The mayor of Barcelona, Jaume Collboni, today announced a controversial and drastic move that might eliminate all short-term apartment rentals to tourists by 2028.
Rising cost of living in Barcelona
The boom in short-term rentals in Barcelona has led to a big increase in the price of living within the Catalan capital. Many residents can now not afford housing after rents have risen by almost 70% within the last 10 years, while the price of shopping for an apartment has increased by almost 40%, Collboni said at a city council meeting on June 21, adding that access to housing has develop into a driver of inequality, especially for young people. This has prompted the local government to take drastic measures to ensure access to housing in the town, the Barcelona mayor continued.
“We cannot allow the majority of young people who want to leave their homes to have to leave Barcelona,” said Collboni. According to the leading Spanish newspaper El Pais.
Spain, the second most visited country on the planet
Spain is one in all the most visited countries on the planetAccording to a report published by Statista in June 2024, the country ranks second by way of visitor numbers after France. In 2023, greater than 85 million international tourists were received, the next number than the pre-pandemic record of 83 million in 2019. Catalonia, with its capital Barcelona, was meanwhile the region of Spain that received essentially the most international tourists in 2023.
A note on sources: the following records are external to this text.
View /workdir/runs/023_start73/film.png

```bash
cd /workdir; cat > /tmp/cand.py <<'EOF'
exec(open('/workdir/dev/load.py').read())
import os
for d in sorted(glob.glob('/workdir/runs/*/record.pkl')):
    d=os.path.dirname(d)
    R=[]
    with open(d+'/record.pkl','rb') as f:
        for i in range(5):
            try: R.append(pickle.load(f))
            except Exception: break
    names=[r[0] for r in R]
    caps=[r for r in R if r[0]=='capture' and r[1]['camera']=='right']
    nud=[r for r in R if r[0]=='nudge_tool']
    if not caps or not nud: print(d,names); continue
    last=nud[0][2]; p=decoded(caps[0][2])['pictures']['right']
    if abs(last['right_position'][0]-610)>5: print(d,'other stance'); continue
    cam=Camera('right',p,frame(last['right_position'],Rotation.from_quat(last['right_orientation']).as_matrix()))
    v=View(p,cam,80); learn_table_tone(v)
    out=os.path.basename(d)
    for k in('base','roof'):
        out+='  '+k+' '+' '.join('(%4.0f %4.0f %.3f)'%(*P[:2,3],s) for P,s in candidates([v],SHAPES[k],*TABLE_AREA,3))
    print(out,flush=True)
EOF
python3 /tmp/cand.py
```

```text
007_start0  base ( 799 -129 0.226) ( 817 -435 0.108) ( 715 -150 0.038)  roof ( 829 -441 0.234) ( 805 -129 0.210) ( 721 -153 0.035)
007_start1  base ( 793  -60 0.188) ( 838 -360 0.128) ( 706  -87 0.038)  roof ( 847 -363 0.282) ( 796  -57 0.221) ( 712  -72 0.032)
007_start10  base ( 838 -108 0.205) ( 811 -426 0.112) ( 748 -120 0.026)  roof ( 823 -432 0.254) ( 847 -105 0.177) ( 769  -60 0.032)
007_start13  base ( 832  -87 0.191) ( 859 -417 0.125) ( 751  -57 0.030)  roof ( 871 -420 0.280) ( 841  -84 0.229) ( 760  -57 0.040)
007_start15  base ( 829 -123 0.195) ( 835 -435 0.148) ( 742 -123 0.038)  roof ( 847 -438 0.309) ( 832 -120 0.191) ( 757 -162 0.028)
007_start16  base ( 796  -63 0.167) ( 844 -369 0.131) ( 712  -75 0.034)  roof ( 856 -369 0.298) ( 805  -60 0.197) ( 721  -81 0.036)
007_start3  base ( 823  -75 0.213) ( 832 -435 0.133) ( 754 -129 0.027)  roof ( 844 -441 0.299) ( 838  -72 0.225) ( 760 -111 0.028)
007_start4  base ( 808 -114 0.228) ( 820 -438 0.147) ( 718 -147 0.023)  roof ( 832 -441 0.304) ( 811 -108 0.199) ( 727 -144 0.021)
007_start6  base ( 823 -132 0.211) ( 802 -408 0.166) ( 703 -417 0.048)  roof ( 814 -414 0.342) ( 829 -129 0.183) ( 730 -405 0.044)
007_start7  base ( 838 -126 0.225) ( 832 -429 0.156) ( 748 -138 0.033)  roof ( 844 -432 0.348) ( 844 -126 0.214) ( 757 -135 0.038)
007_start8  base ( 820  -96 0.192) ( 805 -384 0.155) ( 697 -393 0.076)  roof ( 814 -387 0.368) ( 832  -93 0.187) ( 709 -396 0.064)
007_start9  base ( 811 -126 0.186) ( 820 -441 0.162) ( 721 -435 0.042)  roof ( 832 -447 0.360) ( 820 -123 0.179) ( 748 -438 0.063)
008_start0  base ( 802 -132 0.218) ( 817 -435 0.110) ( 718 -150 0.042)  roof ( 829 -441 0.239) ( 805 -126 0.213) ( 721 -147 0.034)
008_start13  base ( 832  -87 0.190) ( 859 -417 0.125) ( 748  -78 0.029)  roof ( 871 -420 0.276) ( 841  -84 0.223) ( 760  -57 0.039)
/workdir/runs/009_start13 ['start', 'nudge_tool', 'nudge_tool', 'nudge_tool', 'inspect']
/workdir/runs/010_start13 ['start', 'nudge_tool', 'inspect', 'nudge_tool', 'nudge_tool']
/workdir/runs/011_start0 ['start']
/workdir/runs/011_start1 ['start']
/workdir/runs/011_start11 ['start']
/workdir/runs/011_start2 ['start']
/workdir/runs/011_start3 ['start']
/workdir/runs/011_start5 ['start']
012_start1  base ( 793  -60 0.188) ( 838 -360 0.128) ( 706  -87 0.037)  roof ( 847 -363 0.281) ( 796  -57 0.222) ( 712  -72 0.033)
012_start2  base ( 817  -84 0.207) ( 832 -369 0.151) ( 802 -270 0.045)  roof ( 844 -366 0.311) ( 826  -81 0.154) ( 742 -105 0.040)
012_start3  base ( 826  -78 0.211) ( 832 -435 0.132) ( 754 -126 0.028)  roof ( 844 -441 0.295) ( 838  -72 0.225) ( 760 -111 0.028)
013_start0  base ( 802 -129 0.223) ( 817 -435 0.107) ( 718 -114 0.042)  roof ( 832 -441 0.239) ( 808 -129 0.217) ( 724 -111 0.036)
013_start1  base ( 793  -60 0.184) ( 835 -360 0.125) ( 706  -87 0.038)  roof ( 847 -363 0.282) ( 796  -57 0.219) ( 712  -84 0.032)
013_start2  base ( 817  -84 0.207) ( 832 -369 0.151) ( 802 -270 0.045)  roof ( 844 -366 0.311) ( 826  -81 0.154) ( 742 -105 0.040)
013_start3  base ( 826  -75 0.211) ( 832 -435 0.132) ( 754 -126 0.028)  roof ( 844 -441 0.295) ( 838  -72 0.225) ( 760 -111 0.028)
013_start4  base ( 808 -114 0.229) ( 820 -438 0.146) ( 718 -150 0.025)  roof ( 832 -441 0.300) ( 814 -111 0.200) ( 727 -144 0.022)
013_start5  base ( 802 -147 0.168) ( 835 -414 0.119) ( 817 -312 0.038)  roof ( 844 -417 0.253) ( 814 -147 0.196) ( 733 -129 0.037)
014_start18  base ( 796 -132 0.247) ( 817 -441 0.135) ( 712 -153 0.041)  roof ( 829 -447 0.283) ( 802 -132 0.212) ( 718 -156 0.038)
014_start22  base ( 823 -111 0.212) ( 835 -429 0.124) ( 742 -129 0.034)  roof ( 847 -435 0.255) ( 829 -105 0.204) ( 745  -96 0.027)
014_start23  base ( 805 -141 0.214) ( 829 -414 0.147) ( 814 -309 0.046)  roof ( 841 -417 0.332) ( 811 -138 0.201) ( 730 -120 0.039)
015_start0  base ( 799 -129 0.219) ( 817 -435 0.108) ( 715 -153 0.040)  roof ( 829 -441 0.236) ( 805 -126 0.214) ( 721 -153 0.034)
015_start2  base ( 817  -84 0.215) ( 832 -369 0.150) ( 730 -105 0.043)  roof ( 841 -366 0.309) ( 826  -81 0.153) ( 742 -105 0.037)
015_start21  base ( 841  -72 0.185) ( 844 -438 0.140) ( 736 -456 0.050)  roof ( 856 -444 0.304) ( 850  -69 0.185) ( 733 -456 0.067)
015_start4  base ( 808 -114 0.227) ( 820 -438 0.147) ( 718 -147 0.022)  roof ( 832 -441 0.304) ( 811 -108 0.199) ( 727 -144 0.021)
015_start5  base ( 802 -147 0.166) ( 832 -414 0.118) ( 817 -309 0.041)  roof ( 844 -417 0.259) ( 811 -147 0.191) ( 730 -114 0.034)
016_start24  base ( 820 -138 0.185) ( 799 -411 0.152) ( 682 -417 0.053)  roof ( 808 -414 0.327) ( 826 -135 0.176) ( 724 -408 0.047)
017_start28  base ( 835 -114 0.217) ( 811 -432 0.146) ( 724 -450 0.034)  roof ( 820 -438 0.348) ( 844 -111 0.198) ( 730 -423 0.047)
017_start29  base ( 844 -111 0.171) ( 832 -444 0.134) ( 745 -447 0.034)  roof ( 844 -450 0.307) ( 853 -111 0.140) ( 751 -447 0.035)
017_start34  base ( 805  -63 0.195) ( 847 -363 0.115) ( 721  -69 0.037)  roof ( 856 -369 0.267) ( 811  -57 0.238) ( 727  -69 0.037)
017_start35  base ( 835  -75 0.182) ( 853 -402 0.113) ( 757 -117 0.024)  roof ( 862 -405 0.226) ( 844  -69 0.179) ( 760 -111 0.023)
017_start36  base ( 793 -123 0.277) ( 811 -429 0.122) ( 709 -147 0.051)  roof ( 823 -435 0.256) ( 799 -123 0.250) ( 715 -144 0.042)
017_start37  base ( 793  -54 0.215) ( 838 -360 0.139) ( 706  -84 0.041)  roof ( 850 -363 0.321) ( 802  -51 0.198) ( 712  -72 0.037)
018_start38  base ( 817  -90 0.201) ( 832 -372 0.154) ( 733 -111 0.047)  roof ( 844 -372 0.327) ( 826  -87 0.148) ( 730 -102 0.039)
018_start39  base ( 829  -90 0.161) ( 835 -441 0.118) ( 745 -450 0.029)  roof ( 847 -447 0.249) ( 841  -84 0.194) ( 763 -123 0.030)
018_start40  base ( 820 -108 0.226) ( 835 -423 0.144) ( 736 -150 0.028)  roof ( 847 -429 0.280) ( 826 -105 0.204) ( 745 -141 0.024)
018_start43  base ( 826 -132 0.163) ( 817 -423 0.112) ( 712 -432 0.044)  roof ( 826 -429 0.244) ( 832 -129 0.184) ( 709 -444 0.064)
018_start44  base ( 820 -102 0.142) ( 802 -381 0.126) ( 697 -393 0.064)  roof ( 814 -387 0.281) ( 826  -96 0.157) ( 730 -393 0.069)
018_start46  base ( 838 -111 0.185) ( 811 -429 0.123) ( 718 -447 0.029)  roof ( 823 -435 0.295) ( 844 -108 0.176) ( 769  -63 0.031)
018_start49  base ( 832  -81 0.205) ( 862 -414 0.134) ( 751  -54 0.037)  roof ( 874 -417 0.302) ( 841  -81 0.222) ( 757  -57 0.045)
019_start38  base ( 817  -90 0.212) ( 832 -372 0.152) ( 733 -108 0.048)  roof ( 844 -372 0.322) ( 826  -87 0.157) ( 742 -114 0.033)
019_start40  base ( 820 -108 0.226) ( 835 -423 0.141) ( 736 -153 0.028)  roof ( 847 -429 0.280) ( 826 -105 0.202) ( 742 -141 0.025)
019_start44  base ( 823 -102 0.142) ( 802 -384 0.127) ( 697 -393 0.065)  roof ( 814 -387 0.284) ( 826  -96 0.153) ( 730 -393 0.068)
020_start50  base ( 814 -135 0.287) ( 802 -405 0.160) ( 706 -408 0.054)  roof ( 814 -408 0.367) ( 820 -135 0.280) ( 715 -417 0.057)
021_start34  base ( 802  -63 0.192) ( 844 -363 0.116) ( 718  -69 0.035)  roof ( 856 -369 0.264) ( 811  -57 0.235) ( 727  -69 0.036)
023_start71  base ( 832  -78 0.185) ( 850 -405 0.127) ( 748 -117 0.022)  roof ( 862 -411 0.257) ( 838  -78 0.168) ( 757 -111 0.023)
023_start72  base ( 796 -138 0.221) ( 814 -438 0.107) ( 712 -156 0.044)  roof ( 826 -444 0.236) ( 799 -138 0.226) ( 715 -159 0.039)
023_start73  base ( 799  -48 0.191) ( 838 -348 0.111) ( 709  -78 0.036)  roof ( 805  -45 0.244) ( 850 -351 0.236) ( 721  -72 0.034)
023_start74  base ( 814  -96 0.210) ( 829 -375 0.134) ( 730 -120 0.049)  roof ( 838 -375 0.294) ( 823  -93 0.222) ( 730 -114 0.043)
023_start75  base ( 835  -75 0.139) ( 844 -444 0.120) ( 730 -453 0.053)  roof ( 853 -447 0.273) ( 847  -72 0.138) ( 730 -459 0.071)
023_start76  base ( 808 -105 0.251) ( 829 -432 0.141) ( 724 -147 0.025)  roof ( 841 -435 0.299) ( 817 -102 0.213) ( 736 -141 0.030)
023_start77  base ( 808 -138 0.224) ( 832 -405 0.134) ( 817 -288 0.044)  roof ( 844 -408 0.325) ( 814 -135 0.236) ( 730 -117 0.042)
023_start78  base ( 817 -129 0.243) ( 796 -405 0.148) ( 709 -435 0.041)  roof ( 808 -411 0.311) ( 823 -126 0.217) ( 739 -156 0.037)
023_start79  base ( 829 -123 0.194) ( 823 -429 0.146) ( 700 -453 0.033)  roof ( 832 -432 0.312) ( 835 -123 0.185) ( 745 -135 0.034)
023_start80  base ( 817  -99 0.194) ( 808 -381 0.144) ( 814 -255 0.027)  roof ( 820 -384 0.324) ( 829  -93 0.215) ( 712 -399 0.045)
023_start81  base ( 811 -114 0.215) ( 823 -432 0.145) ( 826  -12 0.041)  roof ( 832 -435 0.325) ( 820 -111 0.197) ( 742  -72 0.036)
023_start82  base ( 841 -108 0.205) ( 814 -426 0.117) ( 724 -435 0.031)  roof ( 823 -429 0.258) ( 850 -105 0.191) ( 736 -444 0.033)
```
In recent years, it has develop into increasingly difficult to acquire a permit for short-term rental of apartments in Barcelona. Since 2012, a tourist license has been required to legally rent an apartment defined as a “Vivienda de Uso Turístico” (apartment for tourist purposes) in Barcelona for a period of lower than 31 days. Last 12 months, the principles were tightened, limiting the licenses to a maximum of ten tourist apartments per 100 inhabitants. In addition, the town has restricted the everlasting licenses for Local authorities have also doubled their efforts to trace down and shut illegal tourist rentals.
The fight against illegal holiday homes
These measures have resulted within the closure of 9,700 illegal tourist rentals and the conversion of just about 3,500 apartments into housing for local residents since 2016.
Today’s move is essentially the most drastic one yet taken by the leading Barcelona every day La Vanguardia predicts “bloody judicial war”If Mayor Collboni gets his way, the town council will close the town’s current 10,101 licensed holiday rentals by November 2028 at the most recent. His move, which has stunned the tourism sector, is anticipated to face opposition from various stakeholders, not least the Barcelona Holiday Rental Employers’ Association, and is more likely to end in a lengthy legal battle.
Meanwhile, there is no such thing as a official statement yet from the holiday rental platform Airbnb, which hosts a big proportion of short-term rentals in Barcelona.